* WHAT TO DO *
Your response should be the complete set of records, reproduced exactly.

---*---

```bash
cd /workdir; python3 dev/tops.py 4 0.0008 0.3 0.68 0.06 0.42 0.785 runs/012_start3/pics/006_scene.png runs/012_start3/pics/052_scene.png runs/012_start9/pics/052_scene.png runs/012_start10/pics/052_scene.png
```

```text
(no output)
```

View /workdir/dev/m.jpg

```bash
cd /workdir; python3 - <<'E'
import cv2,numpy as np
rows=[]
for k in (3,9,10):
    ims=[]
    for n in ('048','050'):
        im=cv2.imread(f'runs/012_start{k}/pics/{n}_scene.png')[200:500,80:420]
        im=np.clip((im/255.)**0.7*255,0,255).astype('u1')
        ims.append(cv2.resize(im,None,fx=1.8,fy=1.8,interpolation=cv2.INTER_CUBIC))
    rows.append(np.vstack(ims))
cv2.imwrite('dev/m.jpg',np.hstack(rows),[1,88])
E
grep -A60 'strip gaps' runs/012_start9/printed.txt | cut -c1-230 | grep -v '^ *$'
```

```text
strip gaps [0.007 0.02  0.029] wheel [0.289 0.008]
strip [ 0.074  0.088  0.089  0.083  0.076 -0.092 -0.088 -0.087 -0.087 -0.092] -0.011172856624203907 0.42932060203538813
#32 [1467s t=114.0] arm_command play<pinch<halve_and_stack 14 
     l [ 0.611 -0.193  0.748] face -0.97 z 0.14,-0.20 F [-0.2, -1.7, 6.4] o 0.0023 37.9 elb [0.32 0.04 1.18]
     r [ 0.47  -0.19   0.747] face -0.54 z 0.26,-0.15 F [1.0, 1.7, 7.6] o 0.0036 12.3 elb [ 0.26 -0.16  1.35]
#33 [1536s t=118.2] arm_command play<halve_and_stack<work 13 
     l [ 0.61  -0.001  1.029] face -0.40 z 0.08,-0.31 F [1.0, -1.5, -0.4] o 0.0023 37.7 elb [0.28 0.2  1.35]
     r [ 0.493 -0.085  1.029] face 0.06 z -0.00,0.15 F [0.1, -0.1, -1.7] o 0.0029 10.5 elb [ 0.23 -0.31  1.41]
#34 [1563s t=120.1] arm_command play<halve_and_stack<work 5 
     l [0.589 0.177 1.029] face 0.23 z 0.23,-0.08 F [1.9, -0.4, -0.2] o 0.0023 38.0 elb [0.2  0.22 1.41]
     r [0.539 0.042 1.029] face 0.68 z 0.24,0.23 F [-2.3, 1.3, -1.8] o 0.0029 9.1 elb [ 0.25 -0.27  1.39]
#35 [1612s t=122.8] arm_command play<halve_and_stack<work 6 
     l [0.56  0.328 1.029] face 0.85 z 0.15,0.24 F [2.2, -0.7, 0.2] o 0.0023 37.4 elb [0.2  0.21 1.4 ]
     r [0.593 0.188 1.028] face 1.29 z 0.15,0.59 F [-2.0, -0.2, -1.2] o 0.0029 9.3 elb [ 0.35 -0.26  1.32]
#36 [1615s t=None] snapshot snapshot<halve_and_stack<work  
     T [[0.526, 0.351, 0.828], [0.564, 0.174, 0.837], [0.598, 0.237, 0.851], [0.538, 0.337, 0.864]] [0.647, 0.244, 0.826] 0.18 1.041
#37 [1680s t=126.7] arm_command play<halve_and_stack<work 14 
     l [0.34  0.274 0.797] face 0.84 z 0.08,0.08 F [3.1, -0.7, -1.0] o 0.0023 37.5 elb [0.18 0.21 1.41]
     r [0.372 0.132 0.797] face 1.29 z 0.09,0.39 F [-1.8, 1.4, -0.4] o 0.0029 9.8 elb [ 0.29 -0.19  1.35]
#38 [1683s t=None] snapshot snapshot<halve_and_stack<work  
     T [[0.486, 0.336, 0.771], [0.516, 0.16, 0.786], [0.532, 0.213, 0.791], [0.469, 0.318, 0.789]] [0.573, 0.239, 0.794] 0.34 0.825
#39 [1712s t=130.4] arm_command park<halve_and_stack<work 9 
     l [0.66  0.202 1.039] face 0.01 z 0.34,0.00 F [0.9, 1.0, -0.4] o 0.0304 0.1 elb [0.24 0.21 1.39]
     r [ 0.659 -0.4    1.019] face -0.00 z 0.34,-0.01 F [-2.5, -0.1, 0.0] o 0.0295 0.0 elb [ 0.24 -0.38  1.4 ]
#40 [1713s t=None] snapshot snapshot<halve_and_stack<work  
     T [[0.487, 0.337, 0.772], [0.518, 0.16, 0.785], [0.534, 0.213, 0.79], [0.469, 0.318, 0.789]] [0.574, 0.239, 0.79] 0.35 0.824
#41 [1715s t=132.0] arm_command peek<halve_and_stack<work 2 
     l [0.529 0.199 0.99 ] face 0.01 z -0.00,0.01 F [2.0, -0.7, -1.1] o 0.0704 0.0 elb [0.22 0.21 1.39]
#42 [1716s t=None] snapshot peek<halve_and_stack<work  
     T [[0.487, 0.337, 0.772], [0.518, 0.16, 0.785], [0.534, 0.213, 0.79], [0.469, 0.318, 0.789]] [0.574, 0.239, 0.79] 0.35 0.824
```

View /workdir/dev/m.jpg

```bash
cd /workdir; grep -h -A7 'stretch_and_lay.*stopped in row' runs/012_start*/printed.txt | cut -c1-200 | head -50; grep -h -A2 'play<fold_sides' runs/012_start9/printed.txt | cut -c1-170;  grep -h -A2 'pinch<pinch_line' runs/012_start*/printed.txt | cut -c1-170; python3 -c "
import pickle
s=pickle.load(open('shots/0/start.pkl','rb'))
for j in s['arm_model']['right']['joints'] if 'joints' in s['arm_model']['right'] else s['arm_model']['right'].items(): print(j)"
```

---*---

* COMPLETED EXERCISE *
```bash
cd /workdir; python3 dev/tops.py 4 0.0008 0.3 0.68 0.06 0.42 0.785 runs/012_start3/pics/006_scene.png runs/012_start3/pics/052_scene.png runs/012_start9/pics/052_scene.png runs/012_start10/pics/052_scene.png
```

```text
(no output)
```

View /workdir/dev/m.jpg

```bash
cd /workdir; python3 - <<'E'
import cv2,numpy as np
rows=[]
for k in (3,9,10):
    ims=[]
    for n in ('048','050'):
        im=cv2.imread(f'runs/012_start{k}/pics/{n}_scene.png')[200:500,80:420]
        im=np.clip((im/255.)**0.7*255,0,255).astype('u1')
        ims.append(cv2.resize(im,None,fx=1.8,fy=1.8,interpolation=cv2.INTER_CUBIC))
    rows.append(np.vstack(ims))
cv2.imwrite('dev/m.jpg',np.hstack(rows),[1,88])
E
grep -A60 'strip gaps' runs/012_start9/printed.txt | cut -c1-230 | grep -v '^ *$'
```

```text
strip gaps [0.007 0.02  0.029] wheel [0.289 0.008]
strip [ 0.074  0.088  0.089  0.083  0.076 -0.092 -0.088 -0.087 -0.087 -0.092] -0.011172856624203907 0.42932060203538813
#32 [1467s t=114.0] arm_command play<pinch<halve_and_stack 14 
     l [ 0.611 -0.193  0.748] face -0.97 z 0.14,-0.20 F [-0.2, -1.7, 6.4] o 0.0023 37.9 elb [0.32 0.04 1.18]
     r [ 0.47  -0.19   0.747] face -0.54 z 0.26,-0.15 F [1.0, 1.7, 7.6] o 0.0036 12.3 elb [ 0.26 -0.16  1.35]
#33 [1536s t=118.2] arm_command play<halve_and_stack<work 13 
     l [ 0.61  -0.001  1.029] face -0.40 z 0.08,-0.31 F [1.0, -1.5, -0.4] o 0.0023 37.7 elb [0.28 0.2  1.35]
     r [ 0.493 -0.085  1.029] face 0.06 z -0.00,0.15 F [0.1, -0.1, -1.7] o 0.0029 10.5 elb [ 0.23 -0.31  1.41]
#34 [1563s t=120.1] arm_command play<halve_and_stack<work 5 
     l [0.589 0.177 1.029] face 0.23 z 0.23,-0.08 F [1.9, -0.4, -0.2] o 0.0023 38.0 elb [0.2  0.22 1.41]
     r [0.539 0.042 1.029] face 0.68 z 0.24,0.23 F [-2.3, 1.3, -1.8] o 0.0029 9.1 elb [ 0.25 -0.27  1.39]
#35 [1612s t=122.8] arm_command play<halve_and_stack<work 6 
     l [0.56  0.328 1.029] face 0.85 z 0.15,0.24 F [2.2, -0.7, 0.2] o 0.0023 37.4 elb [0.2  0.21 1.4 ]
     r [0.593 0.188 1.028] face 1.29 z 0.15,0.59 F [-2.0, -0.2, -1.2] o 0.0029 9.3 elb [ 0.35 -0.26  1.32]
#36 [1615s t=None] snapshot snapshot<halve_and_stack<work  
     T [[0.526, 0.351, 0.828], [0.564, 0.174, 0.837], [0.598, 0.237, 0.851], [0.538, 0.337, 0.864]] [0.647, 0.244, 0.826] 0.18 1.041
#37 [1680s t=126.7] arm_command play<halve_and_stack<work 14 
     l [0.34  0.274 0.797] face 0.84 z 0.08,0.08 F [3.1, -0.7, -1.0] o 0.0023 37.5 elb [0.18 0.21 1.41]
     r [0.372 0.132 0.797] face 1.29 z 0.09,0.39 F [-1.8, 1.4, -0.4] o 0.0029 9.8 elb [ 0.29 -0.19  1.35]
#38 [1683s t=None] snapshot snapshot<halve_and_stack<work  
     T [[0.486, 0.336, 0.771], [0.516, 0.16, 0.786], [0.532, 0.213, 0.791], [0.469, 0.318, 0.789]] [0.573, 0.239, 0.794] 0.34 0.825
#39 [1712s t=130.4] arm_command park<halve_and_stack<work 9 
     l [0.66  0.202 1.039] face 0.01 z 0.34,0.00 F [0.9, 1.0, -0.4] o 0.0304 0.1 elb [0.24 0.21 1.39]
     r [ 0.659 -0.4    1.019] face -0.00 z 0.34,-0.01 F [-2.5, -0.1, 0.0] o 0.0295 0.0 elb [ 0.24 -0.38  1.4 ]
#40 [1713s t=None] snapshot snapshot<halve_and_stack<work  
     T [[0.487, 0.337, 0.772], [0.518, 0.16, 0.785], [0.534, 0.213, 0.79], [0.469, 0.318, 0.789]] [0.574, 0.239, 0.79] 0.35 0.824
#41 [1715s t=132.0] arm_command peek<halve_and_stack<work 2 
     l [0.529 0.199 0.99 ] face 0.01 z -0.00,0.01 F [2.0, -0.7, -1.1] o 0.0704 0.0 elb [0.22 0.21 1.39]
#42 [1716s t=None] snapshot peek<halve_and_stack<work  
     T [[0.487, 0.337, 0.772], [0.518, 0.16, 0.785], [0.534, 0.213, 0.79], [0.469, 0.318, 0.789]] [0.574, 0.239, 0.79] 0.35 0.824
```

View /workdir/dev/m.jpg

```bash
cd /workdir; grep -h -A7 'stretch_and_lay.*stopped in row' runs/012_start*/printed.txt | cut -c1-200 | head -50; grep -h -A2 'play<fold_sides' runs/012_start9/printed.txt | cut -c1-170;  grep -h -A2 'pinch<pinch_line' runs/012_start*/printed.txt | cut -c1-170; python3 -c "
import pickle
s=pickle.load(open('shots/0/start.pkl','rb'))
for j in s['arm_model']['right']['joints'] if 'joints' in s['arm_model']['right'] else s['arm_model']['right'].items(): print(j)"
```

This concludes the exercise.